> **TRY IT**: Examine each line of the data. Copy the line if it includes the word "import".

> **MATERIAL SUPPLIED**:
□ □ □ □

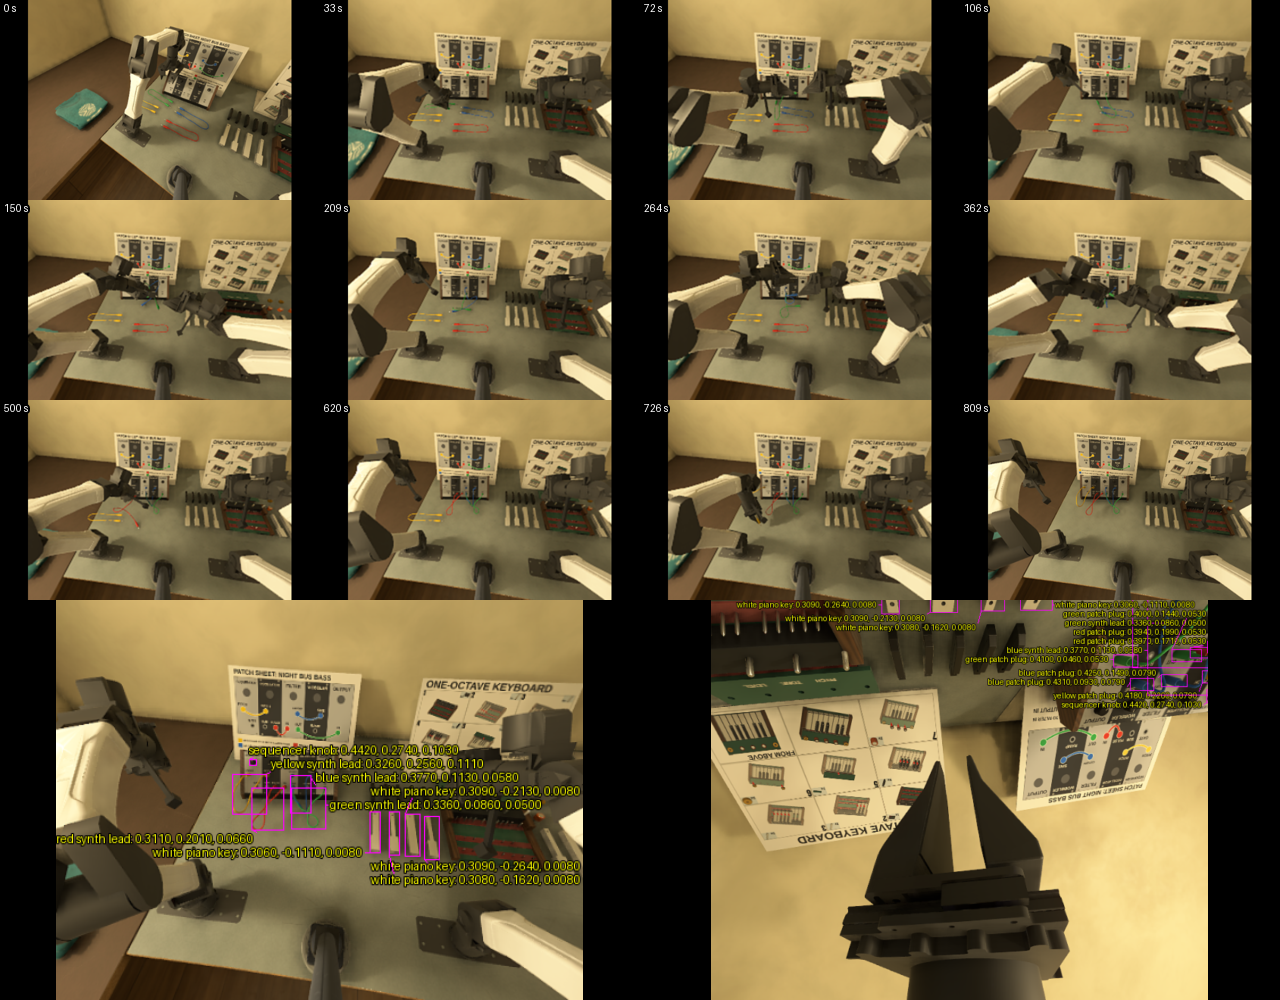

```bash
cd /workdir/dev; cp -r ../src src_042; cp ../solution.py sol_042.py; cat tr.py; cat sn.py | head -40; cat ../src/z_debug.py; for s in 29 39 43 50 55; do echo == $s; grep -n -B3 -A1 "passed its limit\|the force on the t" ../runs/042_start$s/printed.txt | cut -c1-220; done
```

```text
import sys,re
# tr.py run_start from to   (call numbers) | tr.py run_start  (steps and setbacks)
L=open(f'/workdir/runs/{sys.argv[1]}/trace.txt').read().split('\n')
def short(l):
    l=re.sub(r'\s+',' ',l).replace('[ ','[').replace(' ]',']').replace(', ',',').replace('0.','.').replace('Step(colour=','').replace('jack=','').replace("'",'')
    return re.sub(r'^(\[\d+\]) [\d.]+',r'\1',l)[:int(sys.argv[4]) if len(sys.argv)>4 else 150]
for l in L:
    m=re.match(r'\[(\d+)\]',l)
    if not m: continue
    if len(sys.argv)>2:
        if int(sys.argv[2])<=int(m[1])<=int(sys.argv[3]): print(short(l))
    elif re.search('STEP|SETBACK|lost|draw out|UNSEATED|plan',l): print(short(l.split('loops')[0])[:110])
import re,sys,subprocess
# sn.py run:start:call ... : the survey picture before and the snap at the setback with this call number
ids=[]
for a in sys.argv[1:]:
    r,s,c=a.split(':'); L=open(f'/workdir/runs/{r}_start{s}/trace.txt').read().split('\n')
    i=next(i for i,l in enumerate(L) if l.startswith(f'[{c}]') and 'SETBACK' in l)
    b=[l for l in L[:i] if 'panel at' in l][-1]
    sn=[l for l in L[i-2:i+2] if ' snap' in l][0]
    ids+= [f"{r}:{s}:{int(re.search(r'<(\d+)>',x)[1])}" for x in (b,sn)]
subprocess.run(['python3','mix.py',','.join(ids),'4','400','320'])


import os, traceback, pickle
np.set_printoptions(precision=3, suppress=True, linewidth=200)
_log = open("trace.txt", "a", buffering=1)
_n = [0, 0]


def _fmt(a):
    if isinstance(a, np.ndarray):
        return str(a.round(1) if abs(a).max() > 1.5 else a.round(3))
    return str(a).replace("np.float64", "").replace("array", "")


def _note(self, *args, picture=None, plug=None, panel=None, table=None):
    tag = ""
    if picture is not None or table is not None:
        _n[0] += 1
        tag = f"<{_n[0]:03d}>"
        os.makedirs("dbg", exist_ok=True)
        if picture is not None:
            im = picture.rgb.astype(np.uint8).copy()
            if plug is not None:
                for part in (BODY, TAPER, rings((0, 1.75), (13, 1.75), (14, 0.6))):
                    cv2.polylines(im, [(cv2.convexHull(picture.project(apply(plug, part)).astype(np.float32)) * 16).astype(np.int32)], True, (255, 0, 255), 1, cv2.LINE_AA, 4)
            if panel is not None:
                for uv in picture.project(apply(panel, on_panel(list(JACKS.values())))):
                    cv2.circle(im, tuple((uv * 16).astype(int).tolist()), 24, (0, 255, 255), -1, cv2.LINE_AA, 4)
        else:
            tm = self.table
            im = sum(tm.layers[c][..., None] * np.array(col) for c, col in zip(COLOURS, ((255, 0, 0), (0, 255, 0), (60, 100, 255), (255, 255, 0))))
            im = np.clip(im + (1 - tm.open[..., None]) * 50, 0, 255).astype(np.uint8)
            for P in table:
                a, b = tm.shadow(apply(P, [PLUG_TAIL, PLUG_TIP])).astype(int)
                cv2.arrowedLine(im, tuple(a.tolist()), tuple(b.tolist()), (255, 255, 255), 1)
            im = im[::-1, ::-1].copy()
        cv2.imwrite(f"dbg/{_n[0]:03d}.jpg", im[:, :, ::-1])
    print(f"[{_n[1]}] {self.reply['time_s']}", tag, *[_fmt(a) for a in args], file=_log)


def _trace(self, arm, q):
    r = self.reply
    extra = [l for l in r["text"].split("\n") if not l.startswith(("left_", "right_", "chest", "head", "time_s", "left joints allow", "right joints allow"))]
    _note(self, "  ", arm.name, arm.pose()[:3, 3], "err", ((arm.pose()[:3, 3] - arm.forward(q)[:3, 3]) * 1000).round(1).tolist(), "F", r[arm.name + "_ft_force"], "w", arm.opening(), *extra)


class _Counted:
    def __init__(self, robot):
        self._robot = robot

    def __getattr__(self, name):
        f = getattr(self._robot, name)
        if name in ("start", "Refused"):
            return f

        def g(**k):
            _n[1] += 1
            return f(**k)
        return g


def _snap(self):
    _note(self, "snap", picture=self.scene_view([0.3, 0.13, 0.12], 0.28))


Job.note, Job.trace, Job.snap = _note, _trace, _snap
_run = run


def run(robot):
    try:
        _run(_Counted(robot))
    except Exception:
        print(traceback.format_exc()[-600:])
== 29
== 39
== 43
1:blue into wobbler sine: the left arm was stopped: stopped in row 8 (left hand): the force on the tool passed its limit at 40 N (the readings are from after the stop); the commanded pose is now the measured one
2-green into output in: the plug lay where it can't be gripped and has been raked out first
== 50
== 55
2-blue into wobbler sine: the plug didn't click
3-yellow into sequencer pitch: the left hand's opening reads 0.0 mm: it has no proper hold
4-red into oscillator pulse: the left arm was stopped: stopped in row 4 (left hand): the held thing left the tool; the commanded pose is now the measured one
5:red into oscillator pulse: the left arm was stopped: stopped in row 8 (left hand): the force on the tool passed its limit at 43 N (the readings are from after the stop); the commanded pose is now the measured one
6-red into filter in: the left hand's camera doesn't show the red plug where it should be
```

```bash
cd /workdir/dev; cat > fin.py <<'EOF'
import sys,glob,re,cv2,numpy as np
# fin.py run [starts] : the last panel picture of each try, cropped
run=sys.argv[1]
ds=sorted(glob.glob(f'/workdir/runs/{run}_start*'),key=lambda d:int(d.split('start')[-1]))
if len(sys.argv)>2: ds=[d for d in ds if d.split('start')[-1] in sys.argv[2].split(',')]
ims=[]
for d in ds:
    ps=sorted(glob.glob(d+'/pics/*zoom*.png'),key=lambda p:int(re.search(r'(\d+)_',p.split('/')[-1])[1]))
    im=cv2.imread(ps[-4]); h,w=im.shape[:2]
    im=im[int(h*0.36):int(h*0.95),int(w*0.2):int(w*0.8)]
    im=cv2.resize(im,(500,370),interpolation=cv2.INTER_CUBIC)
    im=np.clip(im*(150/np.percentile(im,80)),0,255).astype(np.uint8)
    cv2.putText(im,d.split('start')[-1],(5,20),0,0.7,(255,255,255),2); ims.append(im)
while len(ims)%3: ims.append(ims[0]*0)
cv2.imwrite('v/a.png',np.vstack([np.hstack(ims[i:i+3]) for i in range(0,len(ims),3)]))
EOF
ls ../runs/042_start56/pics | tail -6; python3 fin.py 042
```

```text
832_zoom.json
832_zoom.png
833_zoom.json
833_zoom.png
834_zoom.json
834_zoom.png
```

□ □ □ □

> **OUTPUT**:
import sys,re
import re,sys,subprocess
import os, traceback, pickle
import sys,glob,re,cv2,numpy as np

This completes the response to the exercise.